2. The prevalence of malnutrition and gastro-enteritis in infants and young children is the result of child-feeding practices characteristic of the area. The duration of breast-feeding is shorter than in Africa and Asia. After 3 months or so breast-feeding, if it does not cease altogether, becomes partial, and in general there is a steady change in the direction of less breast milk. In some territories weaning at an even earlier stage in infancy seems to result in the common occurrence of malnutrition in infants under 6 months of age.

3. The foods given to supplement or replace breast milk include processed cow's milk, starch roots and fruits and cereals.
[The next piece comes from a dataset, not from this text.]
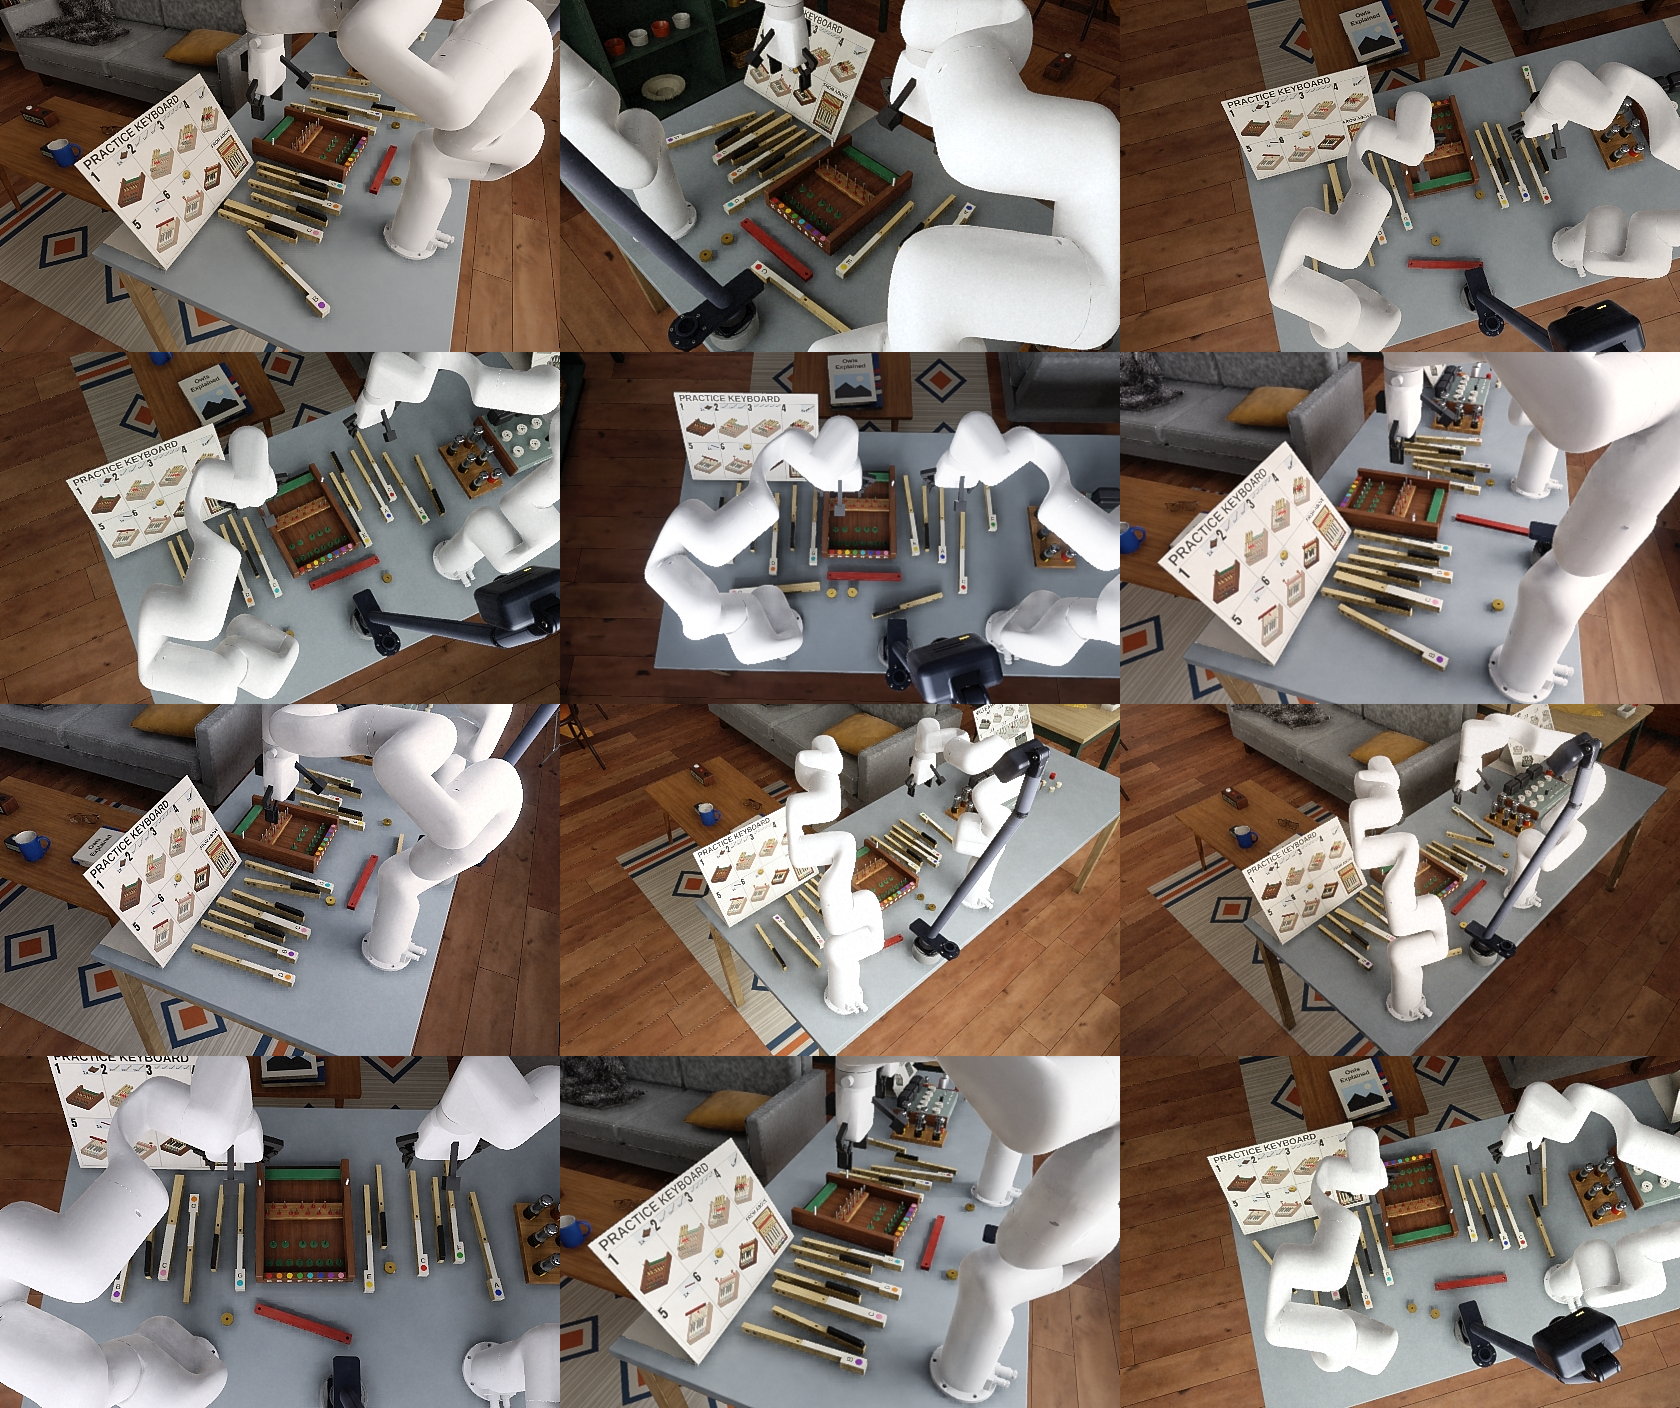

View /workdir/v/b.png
Imported processed milk supplies good quality protein otherwise lacking in the child's diet, but the use of expensive proprietory infant milk foods, out of line with family purchasing power and given in over-diluted form, is among the causes of malnutrition. The use in infant and child feeding of dried skim milk-much the cheapest kind of milk in terms of nutritive value-is increasing and this trend should be encouraged.

4. Most of the malnutrition is of the ‘marasmic’ type. Classical kwashiorkor, now comparatively rare, was seen more often 5–10 years ago.

5. It is suggested that the conventional practice of grouping deaths in the periods 0 to 1 and 1 to 4 has, in the Caribbean and other developing areas, retarded recognition of the importance of malnutrition and gastro-enteritis as the principal cause of death during and after the weaning period. The analysis of mortality statistics according to shorter age intervals is desirable.

6. Further studies and action are recommended concerned with the following: the continuing analysis of mortality and morbidity statistics to elicit relationships with malnutrition; child feeding practices in the different territories; the social and economic background of individual victims of malnutrition and of the feeding errors responsible for their condition; improvement in the treatment of malnourished children; the scope and efficiency of maternal and child health services; the distribution of dried skim milk and its extension.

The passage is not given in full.